Netanyahu's Goals with the Haniyeh Assassination
Trita Parsi
Time Magazine
Aug 1, 2024
https://time.com/7006500/israel-iran-us-netanyahu-haniyeh/
There is little doubt that Israel was behind the audacious assassination of Hamas’ hostage-deal negotiator and political head Ismail Haniyeh in Tehran on Wednesday. By deliberately maximizing Tehran’s embarrassment—Haniyeh was killed only hours after the inauguration of
Iran’s new reformist President Masoud Pezeshkian—the Israeli government
also maximized the likelihood of Iranian retaliation. That is—at least in the view of a former Deputy Head of the Israeli National Security Council—because Israeli Prime Minister Benjamin Netanyahu wants to spark a larger war and drag the U.S. into it.
Though Israel itself would pay a high price in a region-wide war, it would serve Netanyahu’s interests in numerous ways.

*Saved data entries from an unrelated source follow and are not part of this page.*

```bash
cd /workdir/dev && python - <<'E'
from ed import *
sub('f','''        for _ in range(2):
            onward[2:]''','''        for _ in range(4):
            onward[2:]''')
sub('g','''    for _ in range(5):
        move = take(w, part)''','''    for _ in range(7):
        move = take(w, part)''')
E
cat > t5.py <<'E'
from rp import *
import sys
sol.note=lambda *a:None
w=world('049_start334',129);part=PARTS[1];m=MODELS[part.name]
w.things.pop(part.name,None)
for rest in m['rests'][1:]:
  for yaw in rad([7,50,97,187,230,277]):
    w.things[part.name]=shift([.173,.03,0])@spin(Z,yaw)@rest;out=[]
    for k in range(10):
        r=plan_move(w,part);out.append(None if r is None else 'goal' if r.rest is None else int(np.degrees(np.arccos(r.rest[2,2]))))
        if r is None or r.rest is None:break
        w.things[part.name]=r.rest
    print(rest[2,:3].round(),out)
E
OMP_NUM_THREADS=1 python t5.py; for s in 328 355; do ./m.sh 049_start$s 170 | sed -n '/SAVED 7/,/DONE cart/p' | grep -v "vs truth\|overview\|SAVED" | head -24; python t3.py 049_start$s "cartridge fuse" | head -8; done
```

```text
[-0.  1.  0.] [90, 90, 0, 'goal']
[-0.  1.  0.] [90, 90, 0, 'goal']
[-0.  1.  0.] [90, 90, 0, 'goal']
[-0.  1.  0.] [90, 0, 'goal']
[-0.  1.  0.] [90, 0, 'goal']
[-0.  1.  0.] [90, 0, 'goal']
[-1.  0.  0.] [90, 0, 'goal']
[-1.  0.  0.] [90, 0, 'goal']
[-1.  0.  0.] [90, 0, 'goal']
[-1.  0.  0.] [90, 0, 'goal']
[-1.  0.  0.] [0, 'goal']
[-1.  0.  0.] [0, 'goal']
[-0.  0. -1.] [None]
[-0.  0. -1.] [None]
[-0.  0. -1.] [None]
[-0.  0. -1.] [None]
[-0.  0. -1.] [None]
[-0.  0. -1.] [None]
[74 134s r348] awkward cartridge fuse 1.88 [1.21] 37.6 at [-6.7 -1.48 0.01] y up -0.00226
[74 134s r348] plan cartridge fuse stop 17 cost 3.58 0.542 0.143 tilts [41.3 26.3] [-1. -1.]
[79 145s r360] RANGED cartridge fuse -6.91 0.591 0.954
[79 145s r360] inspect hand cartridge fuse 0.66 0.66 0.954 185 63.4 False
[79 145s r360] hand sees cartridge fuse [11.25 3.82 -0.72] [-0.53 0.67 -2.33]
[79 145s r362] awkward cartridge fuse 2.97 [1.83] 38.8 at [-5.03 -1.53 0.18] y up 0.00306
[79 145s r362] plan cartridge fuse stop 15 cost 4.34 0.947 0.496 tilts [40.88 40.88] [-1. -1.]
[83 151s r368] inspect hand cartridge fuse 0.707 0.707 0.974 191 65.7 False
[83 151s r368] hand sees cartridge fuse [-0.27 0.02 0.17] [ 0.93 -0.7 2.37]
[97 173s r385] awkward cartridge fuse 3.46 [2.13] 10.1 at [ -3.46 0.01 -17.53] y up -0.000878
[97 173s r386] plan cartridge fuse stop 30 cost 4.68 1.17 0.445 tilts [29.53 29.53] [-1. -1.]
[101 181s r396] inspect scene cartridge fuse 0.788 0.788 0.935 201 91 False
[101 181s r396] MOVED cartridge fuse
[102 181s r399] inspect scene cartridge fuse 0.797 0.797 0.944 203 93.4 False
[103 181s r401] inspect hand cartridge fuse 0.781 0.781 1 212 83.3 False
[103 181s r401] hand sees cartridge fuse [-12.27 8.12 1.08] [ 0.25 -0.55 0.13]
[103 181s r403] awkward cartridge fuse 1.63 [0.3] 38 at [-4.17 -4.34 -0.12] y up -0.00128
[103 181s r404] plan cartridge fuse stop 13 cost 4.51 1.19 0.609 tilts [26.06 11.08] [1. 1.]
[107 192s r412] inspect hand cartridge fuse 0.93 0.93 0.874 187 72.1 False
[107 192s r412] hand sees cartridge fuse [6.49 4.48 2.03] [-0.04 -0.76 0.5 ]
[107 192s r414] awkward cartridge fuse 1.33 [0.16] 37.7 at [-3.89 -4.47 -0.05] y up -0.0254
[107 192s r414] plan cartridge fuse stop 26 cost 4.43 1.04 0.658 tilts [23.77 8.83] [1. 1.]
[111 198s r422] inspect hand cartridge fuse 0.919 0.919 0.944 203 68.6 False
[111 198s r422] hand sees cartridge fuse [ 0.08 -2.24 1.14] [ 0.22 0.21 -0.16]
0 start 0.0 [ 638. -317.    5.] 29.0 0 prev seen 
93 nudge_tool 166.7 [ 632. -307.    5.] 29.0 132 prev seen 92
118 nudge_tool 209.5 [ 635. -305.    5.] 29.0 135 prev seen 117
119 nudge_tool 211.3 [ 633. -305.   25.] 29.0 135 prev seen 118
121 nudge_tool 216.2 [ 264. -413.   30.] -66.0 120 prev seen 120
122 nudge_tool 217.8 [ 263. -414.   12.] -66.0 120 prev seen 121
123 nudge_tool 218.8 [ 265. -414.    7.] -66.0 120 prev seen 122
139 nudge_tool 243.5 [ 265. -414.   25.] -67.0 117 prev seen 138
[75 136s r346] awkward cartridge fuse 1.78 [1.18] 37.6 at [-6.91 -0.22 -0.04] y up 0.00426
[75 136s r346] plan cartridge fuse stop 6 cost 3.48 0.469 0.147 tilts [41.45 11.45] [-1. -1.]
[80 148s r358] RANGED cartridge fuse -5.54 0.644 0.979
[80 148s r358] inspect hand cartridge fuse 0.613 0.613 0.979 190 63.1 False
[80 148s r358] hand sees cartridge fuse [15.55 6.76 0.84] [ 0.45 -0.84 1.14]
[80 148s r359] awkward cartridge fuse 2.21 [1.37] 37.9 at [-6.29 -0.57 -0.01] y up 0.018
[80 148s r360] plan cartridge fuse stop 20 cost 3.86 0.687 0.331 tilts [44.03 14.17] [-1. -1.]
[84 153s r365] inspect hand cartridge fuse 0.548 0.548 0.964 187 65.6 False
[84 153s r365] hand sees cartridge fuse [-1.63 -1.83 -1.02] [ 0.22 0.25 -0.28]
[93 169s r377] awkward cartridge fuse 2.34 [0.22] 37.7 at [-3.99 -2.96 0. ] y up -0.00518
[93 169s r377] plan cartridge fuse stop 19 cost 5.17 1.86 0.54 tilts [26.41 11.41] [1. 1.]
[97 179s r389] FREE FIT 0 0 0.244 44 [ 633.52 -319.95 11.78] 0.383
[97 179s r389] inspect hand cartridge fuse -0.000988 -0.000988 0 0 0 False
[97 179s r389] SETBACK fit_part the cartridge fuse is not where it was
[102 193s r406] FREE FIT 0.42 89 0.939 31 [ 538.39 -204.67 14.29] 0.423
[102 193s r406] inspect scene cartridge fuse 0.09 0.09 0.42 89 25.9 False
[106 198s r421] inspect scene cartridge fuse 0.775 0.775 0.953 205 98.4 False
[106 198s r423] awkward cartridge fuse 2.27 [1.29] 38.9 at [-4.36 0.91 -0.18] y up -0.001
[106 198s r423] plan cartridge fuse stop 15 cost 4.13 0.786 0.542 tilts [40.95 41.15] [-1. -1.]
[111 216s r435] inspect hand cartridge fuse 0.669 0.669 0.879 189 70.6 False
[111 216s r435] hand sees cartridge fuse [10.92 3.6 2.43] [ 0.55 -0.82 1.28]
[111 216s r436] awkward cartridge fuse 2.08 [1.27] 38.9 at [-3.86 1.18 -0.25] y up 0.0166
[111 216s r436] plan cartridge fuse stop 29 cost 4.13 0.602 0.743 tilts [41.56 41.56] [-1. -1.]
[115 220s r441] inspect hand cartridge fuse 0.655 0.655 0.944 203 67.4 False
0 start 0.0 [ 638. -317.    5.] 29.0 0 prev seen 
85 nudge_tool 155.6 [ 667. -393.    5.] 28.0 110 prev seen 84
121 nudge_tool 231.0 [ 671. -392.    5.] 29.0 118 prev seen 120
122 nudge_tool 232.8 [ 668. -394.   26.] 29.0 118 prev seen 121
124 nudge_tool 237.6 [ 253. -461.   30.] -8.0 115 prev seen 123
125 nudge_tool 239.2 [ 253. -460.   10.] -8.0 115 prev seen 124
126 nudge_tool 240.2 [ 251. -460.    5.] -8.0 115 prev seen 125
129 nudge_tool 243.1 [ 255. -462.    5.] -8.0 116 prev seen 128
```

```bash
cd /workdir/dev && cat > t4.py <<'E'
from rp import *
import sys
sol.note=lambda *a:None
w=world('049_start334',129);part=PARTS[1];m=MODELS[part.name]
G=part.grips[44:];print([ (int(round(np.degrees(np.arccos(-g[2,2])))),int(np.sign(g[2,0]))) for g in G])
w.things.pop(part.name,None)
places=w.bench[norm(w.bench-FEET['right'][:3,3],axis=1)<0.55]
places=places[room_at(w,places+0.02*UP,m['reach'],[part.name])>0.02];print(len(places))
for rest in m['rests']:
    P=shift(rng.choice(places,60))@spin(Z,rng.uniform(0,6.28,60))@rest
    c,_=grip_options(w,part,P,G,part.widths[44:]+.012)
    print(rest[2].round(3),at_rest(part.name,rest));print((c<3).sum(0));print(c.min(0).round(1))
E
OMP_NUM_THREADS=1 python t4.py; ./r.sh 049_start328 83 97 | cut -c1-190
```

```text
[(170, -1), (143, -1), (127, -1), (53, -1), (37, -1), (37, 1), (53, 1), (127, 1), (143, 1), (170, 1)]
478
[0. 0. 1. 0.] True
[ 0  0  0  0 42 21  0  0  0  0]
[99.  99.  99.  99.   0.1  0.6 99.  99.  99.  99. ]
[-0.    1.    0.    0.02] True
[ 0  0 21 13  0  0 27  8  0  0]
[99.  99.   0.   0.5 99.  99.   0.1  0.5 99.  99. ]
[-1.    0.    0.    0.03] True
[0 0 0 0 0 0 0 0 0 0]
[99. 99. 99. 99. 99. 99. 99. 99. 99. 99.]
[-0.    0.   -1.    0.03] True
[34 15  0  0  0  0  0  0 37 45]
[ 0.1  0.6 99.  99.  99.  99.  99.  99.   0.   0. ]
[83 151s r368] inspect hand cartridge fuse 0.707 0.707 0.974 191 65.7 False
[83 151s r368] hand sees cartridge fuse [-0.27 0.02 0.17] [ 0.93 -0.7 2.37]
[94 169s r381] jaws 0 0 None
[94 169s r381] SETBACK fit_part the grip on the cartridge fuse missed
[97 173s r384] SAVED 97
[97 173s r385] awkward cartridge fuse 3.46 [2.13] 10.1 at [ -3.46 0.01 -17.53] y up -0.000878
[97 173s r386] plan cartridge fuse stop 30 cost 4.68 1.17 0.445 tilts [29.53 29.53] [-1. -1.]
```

Firstly, Haniyeh’s assassination kills the prospect of an imminent ceasefire deal. Netanyahu has consistently opposed a deal that would end the war. The Israeli daily Haaretz revealed that, in prior rounds of negotiations, he strategically leaked sensitive information to the media at crucial moments to sabotage talks. As President Biden told TIME when asked whether Netanyahu was prolonging the war for the sake of his political career, “There is every reason to draw that conclusion.” Netanyahu knows that a hostage deal will collapse his government and end his reign as Prime Minister. It would also likely mean the expedition of his ongoing corruption trial, which may very well land him in jail. Nothing kills these talks more effectively than ending the life of the negotiator on the other side of the table.
Secondly, Haniyeh’s killing may corner a future President Kamala Harris. While the Biden Administration has consistently blamed Hamas for the failure to reach a deal, there are signs Harris could take a different approach to Biden’s near-complete deference to Israel. “As I just told Prime Minister Netanyahu, it is time to get this deal done,” she said after he visited Washington last week, pinning the blame for the lack of progress at his feet. Her cold body language, her _expression_ of empathy for the suffering of Palestinians, and her willingness to publicly point to Israel’s obfuscation were hard for Netanyahu to miss.
Thirdly, killing Haniyeh also killed another line of potential negotiation: between the U.S. and Iran. The surprise election of Pezeshkian—who campaigned on a platform of restarting talks with the U.S.—created a small window for renewed diplomacy. But the escalation sparked by the assassination has severely undercut Pezeshkian’s prospects of creating political space in Tehran for such an outreach. This is particularly true since Tehran believes that Israel acted with the Biden Administration’s blessing. In a letter to the President of the U.N. Security Council, Iran’s U.N. ambassador wrote that the attack “could not have occurred without the authorization and intelligence support of the United States.”
Given Israel’s longstanding opposition to improved U.S.-Iran relations, choosing to assassinate Haniyeh around Pezeshkian’s inauguration is unlikely a coincidence.
Indeed, Netanyahu has for two decades sought to get the U.S. to go to war with Iran. The last four American Presidents have all at various times faced pressure from Israel to attack Iran. Though much focus has been on Iran’s nuclear program, the desire for a direct U.S. attack goes deeper than uranium enrichment. Israel sees Iran as threatening a regional arrangement that otherwise provides Israel with maximum maneuverability, including the ability to strike Syria and Lebanon with almost complete impunity. A nuclear deal that prevents Iran from building a bomb would not shift the regional balance away from Iran, the Israelis believe. In fact, through the sanctions relief that Iran was promised under Obama’s nuclear deal, Iran’s conventional capabilities would probably grow. Obama’s rapprochement with Iran edged the regional balance of power away from the Persian Gulf states and Israel. That balance of power cannot be sustained by Israel’s military capacity alone. It requires severe economic sanctions and American military action.
Israel’s
apparent attack appears designed to elicit an Iranian response, one
that could easily spiral into a larger war that draws in the U.S. In
April, the Biden Administration prevented an uncontrollable escalation
by helping choreograph an exchange of fire between Iran and Israel
following Israel’s bombing of Iran’s consulate in Damascus on April 1.
Today the U.S. can still stop the region from descending into chaos, but
only if it is willing to put clear and public red lines in front of
Netanyahu.
Trita Parsi is the executive vice president of the Quincy Institute
for Responsible Statecraft, a think-tank that advocates for a U.S.
foreign policy centered on diplomacy and military restraint.